02 outubro 2004

"a pureza que se respira no alto compensa bem a fadiga da ladeira"(bento jesus caraça),disse-me uma vez um amigo a meio de um jantar de sexta-feira, citando de cor o matemático que procurei mais tarde, para perder o medo dos números.

já perdi muitas vezes o fôlego : a correr para comboios, a subir a couraça de lisboa, a galgar degraus dois a dois para não perder o café marcado no bairro alto, a voar para os correios dos aliados para fazer o correio seguir em tempo.
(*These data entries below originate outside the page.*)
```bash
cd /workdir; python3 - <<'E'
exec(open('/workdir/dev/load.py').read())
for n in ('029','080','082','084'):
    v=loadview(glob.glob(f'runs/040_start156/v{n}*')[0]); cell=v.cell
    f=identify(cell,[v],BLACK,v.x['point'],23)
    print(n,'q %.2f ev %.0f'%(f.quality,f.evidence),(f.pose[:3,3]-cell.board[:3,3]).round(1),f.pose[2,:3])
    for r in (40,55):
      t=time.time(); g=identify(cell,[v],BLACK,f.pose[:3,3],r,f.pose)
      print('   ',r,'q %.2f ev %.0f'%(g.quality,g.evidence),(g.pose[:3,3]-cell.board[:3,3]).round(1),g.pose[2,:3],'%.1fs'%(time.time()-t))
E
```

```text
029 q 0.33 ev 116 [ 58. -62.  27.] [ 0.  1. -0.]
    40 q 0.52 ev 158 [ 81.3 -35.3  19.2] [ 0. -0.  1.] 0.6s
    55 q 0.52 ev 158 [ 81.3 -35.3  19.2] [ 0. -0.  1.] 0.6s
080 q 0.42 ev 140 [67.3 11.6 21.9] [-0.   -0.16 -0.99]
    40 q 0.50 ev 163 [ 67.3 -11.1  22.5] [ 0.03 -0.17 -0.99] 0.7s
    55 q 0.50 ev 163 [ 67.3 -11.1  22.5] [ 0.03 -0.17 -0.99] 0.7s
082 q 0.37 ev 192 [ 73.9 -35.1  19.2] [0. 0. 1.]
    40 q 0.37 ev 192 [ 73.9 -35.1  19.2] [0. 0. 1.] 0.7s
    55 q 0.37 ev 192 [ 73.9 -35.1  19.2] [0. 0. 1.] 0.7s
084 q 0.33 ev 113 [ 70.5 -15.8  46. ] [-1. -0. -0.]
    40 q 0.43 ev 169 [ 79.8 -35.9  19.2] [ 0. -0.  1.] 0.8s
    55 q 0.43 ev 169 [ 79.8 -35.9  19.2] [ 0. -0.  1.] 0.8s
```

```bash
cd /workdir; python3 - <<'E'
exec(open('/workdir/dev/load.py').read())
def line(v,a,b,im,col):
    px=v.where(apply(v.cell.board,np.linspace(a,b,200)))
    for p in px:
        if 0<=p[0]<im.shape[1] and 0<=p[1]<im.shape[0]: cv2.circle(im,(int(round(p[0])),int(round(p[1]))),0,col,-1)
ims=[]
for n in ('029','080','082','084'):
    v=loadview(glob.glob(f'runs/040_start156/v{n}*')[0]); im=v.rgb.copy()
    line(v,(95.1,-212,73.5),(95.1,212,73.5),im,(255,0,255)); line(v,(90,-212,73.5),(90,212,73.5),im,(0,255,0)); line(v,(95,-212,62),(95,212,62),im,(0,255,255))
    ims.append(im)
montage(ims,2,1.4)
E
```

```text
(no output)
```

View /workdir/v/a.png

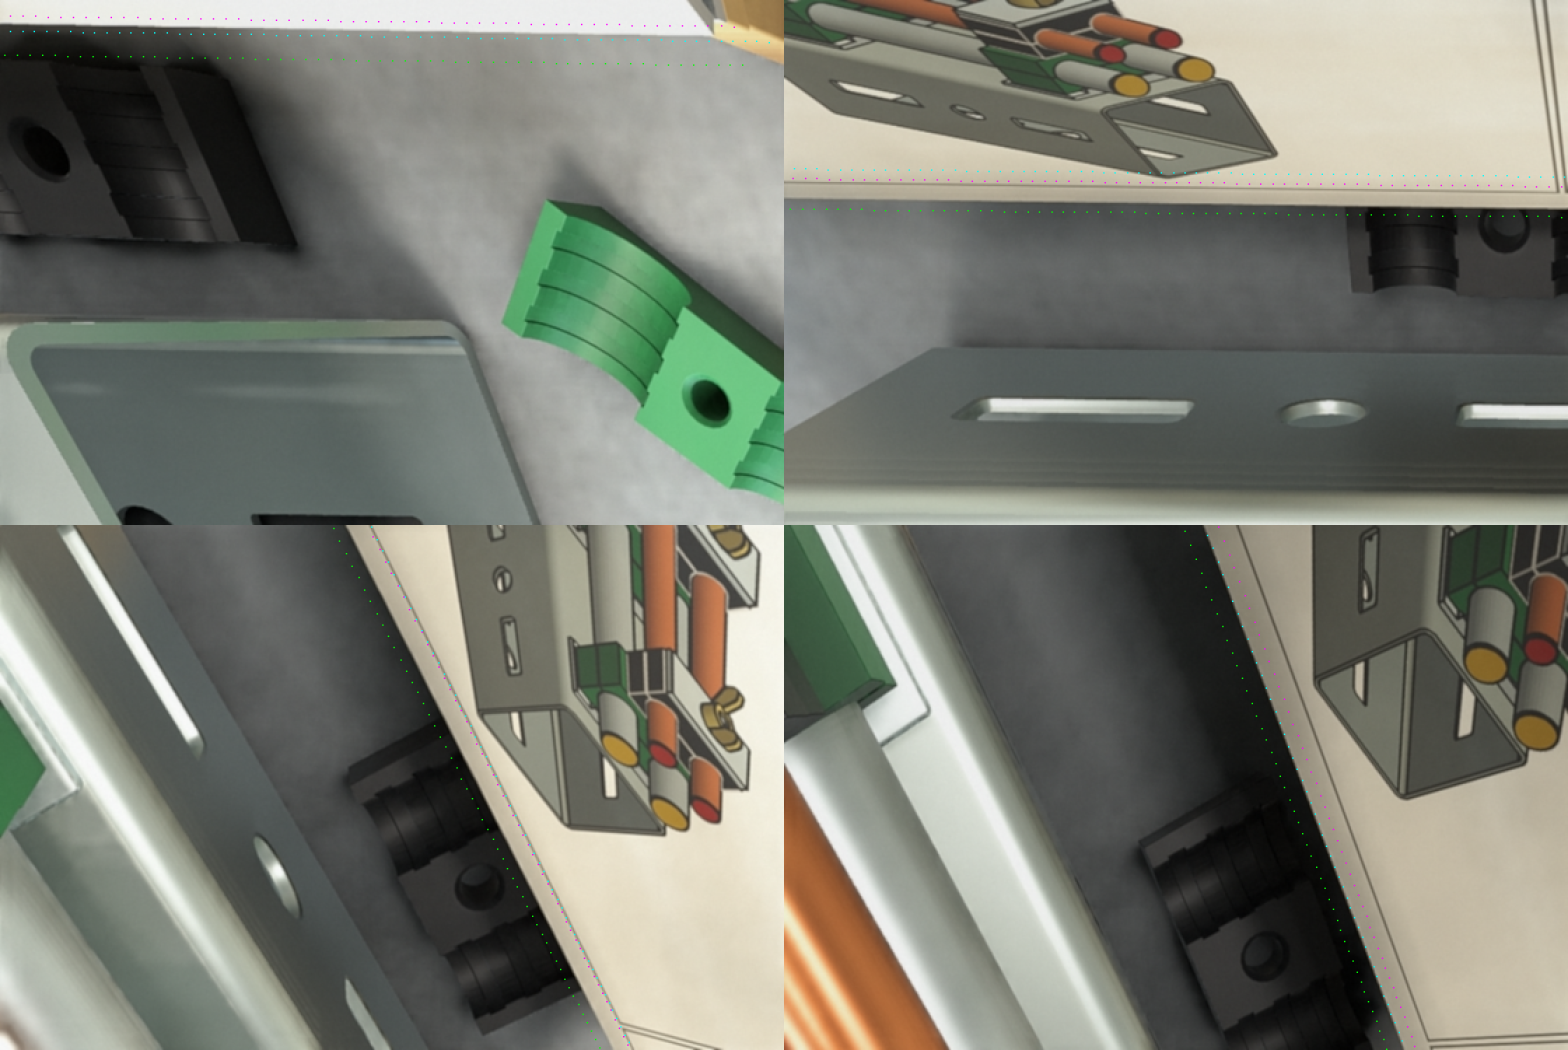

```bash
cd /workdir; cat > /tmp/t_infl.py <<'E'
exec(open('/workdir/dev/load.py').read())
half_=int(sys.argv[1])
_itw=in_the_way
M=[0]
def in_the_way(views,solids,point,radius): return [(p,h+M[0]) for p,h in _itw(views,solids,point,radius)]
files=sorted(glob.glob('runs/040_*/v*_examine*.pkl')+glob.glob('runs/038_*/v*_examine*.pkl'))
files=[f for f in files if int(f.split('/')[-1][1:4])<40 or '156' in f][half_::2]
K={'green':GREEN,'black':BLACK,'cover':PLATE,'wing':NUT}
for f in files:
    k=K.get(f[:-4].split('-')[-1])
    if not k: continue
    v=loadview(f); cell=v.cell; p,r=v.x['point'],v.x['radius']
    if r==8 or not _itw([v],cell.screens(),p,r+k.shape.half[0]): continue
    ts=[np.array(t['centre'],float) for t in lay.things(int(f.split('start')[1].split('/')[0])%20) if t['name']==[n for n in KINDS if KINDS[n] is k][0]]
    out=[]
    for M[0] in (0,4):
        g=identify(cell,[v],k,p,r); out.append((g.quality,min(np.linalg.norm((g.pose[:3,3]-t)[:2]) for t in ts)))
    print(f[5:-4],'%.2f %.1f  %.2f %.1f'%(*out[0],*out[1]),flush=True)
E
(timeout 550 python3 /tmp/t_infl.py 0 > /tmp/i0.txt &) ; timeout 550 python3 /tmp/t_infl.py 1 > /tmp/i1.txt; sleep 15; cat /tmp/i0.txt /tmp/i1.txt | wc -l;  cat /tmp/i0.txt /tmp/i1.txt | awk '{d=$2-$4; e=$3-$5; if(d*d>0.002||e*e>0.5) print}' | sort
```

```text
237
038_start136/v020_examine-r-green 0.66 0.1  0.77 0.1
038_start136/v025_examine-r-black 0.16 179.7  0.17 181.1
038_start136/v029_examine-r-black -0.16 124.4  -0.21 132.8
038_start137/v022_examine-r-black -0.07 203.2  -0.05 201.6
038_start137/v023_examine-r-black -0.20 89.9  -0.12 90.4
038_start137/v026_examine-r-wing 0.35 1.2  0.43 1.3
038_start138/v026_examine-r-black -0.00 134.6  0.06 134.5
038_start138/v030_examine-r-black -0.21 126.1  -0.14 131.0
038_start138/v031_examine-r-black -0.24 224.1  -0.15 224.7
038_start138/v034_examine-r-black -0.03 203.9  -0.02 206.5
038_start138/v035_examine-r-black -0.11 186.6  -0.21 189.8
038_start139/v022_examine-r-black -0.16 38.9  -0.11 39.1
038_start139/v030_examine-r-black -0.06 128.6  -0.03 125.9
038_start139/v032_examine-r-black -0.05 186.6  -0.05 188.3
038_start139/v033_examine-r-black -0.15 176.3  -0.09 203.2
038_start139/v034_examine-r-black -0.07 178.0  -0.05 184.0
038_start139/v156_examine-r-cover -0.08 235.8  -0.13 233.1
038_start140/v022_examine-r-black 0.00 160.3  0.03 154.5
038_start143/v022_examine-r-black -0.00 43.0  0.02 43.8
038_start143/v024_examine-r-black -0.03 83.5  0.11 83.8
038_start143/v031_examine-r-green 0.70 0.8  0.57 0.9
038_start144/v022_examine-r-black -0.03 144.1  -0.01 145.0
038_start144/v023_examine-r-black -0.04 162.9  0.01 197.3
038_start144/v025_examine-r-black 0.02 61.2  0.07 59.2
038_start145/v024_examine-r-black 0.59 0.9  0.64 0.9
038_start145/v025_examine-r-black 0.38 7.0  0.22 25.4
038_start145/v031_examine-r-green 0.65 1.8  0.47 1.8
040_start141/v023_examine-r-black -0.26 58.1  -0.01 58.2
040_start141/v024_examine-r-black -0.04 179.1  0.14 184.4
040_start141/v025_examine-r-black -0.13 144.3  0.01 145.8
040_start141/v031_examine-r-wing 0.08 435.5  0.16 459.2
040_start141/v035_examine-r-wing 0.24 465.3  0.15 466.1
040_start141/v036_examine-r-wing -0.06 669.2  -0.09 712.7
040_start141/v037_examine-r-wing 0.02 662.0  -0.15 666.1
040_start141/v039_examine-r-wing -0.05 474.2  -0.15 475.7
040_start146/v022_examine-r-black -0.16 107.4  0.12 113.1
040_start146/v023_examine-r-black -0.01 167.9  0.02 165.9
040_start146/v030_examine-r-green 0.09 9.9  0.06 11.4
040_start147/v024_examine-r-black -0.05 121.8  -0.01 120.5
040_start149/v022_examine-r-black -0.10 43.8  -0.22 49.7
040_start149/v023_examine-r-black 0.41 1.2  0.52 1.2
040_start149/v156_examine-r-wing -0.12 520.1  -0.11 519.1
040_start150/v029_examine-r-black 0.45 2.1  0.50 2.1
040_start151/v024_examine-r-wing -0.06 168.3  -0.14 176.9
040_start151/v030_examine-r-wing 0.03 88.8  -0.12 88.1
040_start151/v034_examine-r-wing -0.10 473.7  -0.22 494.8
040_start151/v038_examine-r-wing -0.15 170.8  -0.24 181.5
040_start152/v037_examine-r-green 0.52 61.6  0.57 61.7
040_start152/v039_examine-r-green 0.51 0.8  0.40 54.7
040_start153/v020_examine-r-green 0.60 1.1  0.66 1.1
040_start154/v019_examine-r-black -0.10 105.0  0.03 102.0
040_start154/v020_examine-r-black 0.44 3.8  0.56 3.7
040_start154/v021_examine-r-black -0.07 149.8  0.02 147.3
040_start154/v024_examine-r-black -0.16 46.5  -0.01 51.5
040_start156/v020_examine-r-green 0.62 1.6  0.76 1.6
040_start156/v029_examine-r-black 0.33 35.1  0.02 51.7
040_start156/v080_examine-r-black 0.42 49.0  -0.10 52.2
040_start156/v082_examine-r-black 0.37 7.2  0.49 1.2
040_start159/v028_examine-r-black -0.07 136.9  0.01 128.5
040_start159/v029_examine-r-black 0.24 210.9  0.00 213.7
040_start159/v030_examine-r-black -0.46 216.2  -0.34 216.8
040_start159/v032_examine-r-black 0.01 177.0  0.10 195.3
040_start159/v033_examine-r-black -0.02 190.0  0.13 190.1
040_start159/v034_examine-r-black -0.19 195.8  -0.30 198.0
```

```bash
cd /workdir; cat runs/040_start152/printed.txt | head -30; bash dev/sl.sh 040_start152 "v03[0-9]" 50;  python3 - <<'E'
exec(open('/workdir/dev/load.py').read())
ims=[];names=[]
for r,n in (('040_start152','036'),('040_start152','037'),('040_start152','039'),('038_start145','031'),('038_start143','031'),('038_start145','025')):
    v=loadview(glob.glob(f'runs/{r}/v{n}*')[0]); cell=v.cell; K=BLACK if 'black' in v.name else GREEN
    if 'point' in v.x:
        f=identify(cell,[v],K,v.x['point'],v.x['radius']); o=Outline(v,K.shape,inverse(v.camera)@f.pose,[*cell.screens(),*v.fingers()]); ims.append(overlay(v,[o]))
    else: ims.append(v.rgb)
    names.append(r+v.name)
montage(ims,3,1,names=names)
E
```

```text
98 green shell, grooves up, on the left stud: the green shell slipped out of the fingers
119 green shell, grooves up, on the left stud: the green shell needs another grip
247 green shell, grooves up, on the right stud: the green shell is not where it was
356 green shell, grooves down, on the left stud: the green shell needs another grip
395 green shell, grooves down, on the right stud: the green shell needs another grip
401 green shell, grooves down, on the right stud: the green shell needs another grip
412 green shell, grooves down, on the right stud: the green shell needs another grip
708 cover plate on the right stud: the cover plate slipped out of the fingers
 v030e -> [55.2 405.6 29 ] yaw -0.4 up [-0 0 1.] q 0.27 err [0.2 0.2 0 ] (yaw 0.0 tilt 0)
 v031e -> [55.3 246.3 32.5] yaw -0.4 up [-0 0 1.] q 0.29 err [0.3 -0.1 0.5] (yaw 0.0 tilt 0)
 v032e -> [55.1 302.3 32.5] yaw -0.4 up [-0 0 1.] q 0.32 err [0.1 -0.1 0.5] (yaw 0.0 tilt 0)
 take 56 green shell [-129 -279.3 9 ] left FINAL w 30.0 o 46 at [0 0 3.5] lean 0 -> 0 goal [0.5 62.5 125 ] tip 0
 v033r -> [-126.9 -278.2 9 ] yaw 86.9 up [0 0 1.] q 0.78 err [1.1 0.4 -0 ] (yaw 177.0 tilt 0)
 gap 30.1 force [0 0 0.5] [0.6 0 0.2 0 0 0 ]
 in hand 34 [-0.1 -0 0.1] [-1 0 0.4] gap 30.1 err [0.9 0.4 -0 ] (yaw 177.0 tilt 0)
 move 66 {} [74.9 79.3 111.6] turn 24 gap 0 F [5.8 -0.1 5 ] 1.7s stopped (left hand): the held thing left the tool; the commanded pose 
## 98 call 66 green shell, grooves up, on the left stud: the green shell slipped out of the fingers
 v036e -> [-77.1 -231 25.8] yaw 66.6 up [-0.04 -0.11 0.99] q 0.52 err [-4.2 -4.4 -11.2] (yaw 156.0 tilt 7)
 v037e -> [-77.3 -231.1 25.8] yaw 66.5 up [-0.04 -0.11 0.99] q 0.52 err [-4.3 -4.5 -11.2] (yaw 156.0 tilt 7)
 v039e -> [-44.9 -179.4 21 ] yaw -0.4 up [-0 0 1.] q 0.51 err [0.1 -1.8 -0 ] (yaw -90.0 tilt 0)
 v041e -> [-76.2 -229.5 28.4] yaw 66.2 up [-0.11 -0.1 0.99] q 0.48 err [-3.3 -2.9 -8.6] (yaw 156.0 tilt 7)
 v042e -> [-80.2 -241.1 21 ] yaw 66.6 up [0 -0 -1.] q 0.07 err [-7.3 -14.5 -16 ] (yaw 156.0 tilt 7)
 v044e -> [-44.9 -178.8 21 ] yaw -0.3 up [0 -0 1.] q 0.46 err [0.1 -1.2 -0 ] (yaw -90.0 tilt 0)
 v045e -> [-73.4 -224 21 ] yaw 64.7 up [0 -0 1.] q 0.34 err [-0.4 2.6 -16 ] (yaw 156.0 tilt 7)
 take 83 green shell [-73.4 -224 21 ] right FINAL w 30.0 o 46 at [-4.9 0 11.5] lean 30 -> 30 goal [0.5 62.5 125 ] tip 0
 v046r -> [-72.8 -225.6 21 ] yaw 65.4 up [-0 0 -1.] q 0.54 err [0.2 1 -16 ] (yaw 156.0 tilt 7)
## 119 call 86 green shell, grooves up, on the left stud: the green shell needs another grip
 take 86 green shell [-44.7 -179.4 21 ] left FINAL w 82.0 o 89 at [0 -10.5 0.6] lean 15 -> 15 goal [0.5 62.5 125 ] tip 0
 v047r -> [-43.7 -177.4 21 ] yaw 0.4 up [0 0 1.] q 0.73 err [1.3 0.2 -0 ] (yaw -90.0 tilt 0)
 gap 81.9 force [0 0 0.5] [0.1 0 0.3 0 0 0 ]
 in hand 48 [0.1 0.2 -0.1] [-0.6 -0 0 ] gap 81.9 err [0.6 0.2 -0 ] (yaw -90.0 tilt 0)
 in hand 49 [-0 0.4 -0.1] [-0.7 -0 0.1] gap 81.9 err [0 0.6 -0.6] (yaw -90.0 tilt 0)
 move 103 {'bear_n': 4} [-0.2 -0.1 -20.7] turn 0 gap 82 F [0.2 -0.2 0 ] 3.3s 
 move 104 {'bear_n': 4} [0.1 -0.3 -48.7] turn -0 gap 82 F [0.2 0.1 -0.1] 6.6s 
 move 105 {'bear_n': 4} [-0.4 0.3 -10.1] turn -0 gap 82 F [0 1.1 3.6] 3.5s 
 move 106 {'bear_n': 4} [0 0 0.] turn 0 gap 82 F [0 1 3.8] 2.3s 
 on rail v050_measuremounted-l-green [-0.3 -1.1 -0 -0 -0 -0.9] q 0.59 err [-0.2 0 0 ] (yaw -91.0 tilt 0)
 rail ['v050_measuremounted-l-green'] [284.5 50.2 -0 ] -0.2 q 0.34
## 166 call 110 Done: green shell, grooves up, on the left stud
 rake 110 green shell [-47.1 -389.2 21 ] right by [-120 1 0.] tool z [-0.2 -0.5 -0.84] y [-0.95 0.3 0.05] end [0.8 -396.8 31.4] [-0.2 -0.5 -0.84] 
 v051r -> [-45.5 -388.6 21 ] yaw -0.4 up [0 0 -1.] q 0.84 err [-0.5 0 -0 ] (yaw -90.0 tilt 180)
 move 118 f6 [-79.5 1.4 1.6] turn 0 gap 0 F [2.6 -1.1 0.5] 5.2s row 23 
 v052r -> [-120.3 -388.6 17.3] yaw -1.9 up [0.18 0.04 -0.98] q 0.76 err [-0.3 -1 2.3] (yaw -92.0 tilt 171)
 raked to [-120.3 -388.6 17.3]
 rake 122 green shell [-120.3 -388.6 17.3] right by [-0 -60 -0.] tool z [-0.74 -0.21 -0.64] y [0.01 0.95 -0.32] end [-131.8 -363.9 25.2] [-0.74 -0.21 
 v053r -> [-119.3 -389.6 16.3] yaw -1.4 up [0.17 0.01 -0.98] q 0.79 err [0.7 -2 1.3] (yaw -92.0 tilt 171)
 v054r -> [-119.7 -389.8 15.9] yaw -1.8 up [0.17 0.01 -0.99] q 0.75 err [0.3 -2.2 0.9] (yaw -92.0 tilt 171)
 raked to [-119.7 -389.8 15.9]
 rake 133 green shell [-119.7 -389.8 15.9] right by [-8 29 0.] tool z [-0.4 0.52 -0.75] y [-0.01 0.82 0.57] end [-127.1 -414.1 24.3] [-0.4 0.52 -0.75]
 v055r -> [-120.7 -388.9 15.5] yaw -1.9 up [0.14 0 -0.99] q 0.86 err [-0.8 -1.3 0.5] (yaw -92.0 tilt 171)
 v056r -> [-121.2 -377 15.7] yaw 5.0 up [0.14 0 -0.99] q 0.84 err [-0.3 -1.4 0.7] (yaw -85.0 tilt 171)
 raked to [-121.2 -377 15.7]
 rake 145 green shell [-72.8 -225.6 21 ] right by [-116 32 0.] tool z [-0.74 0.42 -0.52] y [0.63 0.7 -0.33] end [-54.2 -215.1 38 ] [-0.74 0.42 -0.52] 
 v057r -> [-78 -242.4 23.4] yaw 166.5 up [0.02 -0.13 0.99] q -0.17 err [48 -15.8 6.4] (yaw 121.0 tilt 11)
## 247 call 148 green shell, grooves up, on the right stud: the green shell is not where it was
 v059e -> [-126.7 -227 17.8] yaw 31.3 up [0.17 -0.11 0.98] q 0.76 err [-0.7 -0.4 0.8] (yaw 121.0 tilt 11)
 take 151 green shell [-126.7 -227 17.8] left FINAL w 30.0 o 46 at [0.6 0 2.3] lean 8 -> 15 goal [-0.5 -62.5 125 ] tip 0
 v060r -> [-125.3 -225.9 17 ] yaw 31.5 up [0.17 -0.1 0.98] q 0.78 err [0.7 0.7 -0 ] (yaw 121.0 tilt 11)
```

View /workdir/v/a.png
já senti muitas vezes o peso da exaustão, debruçada na minha varanda virada para um pomar de laranjeiras, no interior insuspeito de um quarteirão perto da rotunda da boavista.

e já soube depois abrandar, até conseguir ouvir a pedra da eira na serra da cabreira contar os seus segredos de um dia ao sol.

assim fui percebendo que assistia razão ao meu amigo, ao me avisar que a adivinhada fadiga do caminho não nos deve dissuadir de perseguir a montanha, mesmo sem sabermos se o ar que ali se respira terá o cheiro dos arbustos de aljezur ou das pedras de pitões das júnias.

e também fui percebendo que a fadiga que se abate sobre o corpo à medida que a ladeira se torna mais íngreme ou sinuosa,não pode ser motivo para não repararmos no caminho que se estende até à montanha.

do que se vê apesar da fadiga e por causa dela e do que se respira depois nas alturas, é sobre isso que escreverei aqui.